Features & News

Team Talk: Favourite Game Art

May 7, 2014, Author: Andy Buick

There are many stunning games out there, but graphics don’t just boil down to anti-aliasing, anisotropic filtering, and fights about one version being 1080p over another being 720p.

Some games have more to say than just a bunch of numbers and technical terms, striving for beauty beyond smoothed edges but which have caught the imagination of the TIMJ crew?
Matt Parker – News Editor
Katamari Damacy. If the art style of this game was any different, the whole game would take on a different tone.
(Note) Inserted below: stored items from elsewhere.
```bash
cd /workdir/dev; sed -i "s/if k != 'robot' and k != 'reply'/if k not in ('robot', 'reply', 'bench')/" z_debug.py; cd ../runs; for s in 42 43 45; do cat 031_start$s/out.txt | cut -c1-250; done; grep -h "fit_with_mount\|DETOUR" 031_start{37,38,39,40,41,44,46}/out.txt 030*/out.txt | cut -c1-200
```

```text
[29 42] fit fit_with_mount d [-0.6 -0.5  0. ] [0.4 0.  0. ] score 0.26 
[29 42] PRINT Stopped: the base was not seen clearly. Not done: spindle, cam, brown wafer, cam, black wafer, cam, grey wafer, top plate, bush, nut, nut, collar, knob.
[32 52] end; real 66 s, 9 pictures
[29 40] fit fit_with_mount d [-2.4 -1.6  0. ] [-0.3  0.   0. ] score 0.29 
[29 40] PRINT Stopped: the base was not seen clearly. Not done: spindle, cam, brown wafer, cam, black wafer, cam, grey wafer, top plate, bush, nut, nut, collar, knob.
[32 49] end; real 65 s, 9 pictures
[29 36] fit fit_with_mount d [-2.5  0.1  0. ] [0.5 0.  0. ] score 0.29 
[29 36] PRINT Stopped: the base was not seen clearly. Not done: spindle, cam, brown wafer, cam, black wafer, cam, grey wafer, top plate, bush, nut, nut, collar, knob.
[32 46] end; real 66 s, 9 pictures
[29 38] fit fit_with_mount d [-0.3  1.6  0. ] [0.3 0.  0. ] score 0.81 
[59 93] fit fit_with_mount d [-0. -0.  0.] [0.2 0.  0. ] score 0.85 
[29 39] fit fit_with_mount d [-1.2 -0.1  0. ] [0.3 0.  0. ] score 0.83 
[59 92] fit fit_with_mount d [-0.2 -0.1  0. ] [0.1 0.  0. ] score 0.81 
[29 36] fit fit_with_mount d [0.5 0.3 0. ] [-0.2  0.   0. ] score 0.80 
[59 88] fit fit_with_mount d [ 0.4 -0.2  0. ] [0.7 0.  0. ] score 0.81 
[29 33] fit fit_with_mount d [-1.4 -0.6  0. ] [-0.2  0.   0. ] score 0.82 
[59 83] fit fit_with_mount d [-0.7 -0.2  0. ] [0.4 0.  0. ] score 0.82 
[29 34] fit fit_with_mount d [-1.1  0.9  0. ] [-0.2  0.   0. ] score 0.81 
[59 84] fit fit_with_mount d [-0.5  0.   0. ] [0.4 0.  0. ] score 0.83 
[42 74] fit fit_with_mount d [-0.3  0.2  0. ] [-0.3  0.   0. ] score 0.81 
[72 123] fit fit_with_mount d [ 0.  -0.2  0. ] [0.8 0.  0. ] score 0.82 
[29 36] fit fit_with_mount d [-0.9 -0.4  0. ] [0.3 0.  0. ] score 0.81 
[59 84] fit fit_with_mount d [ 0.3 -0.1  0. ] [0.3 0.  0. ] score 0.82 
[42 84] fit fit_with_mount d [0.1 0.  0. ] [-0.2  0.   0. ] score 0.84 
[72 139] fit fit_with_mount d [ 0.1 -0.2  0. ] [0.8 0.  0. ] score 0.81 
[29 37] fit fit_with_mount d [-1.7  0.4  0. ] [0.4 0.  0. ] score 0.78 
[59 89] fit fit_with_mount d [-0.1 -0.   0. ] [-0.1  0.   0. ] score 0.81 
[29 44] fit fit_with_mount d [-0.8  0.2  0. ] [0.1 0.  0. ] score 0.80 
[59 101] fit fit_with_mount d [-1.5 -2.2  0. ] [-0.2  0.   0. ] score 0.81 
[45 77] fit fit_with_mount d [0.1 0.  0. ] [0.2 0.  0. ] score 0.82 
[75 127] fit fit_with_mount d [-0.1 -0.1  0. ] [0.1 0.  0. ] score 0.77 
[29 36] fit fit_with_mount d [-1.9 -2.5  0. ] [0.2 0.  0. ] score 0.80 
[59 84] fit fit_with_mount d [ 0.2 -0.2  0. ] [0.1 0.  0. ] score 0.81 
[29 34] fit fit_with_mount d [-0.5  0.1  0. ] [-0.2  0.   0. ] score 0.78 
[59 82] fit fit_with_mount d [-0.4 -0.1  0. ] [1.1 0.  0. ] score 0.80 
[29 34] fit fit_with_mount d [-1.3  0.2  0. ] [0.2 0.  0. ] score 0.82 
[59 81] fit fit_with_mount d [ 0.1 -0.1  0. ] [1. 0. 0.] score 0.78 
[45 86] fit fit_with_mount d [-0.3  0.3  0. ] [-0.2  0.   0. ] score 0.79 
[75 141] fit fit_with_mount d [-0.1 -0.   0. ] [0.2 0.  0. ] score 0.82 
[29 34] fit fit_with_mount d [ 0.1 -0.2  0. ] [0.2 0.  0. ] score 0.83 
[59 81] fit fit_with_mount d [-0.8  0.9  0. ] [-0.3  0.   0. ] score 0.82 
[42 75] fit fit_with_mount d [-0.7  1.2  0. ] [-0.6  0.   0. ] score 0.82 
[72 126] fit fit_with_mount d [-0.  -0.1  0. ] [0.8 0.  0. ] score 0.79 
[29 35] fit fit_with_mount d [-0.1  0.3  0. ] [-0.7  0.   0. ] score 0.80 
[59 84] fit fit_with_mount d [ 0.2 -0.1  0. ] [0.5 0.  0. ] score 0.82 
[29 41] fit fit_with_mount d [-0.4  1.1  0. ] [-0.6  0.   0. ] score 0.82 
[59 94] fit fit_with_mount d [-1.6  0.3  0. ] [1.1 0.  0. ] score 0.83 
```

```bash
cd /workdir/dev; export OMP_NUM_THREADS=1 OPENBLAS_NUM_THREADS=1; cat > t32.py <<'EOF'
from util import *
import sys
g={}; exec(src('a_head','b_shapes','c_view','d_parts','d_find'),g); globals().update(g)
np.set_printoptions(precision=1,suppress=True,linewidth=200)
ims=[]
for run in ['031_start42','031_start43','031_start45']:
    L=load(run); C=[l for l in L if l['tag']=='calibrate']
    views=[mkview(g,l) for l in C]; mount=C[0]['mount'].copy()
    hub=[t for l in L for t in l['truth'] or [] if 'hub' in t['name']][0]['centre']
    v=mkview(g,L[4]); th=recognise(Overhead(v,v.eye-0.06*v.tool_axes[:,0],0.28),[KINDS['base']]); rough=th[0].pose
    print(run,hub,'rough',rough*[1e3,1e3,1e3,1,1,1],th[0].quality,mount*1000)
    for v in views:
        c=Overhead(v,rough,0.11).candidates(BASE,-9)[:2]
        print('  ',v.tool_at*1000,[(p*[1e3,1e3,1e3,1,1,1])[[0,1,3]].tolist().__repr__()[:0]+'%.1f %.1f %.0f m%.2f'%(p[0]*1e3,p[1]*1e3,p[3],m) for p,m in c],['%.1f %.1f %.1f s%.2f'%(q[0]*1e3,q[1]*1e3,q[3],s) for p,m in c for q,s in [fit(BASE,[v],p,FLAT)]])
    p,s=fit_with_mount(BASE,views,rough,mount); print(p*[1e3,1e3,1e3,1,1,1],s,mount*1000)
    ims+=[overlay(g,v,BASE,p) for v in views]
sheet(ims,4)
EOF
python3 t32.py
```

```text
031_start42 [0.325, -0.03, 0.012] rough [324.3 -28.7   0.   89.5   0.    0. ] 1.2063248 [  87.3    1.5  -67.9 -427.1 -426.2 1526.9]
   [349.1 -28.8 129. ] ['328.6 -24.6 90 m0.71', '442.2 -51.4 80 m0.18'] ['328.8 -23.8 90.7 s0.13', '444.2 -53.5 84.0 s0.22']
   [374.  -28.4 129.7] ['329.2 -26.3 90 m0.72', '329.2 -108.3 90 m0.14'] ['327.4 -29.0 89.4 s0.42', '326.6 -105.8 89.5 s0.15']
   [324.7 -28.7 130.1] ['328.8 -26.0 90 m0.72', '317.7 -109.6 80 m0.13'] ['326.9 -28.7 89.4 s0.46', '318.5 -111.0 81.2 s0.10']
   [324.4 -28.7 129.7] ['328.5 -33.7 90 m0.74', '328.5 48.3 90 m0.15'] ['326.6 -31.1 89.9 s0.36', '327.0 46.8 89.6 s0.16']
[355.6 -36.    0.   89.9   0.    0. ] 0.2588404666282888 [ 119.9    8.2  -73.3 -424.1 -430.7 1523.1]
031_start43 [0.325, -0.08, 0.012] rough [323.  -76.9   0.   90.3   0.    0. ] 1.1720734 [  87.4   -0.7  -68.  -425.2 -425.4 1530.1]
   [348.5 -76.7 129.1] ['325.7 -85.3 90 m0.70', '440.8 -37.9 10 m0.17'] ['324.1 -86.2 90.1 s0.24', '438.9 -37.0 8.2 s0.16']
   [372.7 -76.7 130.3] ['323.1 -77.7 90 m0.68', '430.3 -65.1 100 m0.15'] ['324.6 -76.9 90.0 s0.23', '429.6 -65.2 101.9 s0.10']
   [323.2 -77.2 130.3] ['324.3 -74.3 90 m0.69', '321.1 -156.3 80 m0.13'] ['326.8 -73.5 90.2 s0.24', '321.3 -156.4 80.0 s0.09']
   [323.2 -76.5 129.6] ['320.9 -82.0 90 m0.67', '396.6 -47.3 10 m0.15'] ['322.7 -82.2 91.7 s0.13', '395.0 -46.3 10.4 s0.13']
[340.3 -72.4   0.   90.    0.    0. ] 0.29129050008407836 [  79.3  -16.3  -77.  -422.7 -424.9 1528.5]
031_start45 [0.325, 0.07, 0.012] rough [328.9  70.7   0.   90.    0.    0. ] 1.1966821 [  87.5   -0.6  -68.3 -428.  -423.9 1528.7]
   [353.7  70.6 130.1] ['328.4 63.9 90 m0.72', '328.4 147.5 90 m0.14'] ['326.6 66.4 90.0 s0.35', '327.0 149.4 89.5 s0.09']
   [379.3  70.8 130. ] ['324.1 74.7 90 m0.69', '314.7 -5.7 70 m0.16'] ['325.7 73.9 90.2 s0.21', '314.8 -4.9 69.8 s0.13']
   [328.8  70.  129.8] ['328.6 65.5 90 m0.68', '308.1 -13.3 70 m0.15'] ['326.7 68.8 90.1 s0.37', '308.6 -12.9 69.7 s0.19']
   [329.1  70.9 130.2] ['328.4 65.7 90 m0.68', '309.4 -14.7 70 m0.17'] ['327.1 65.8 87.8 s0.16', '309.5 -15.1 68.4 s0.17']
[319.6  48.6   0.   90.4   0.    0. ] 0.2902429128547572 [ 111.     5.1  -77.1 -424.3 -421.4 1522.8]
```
For those that don’t know, Katamari Damacy sees you rolling around a little sticky ball which grabs hold of items smaller than itself. After a while, rolling up enough small stuff will make your ball become bigger.

The end result is that before long you’re rolling up animals, people and entire countries. The game gets away with this fairly sinister gameplay mechanic because of its joyous art style. Everything’s so happy, colourful and simple that it feels like you’re rolling around a ball of sticky love rather than a boulder of adhesive terror.

The art style was also most likely born out of necessity. The original Katamari came out on the PS2 and it flooded the screen with items to roll over. If the style was any more detailed, I have no doubt my PS2 would be nothing more than a molten puddle of plastic.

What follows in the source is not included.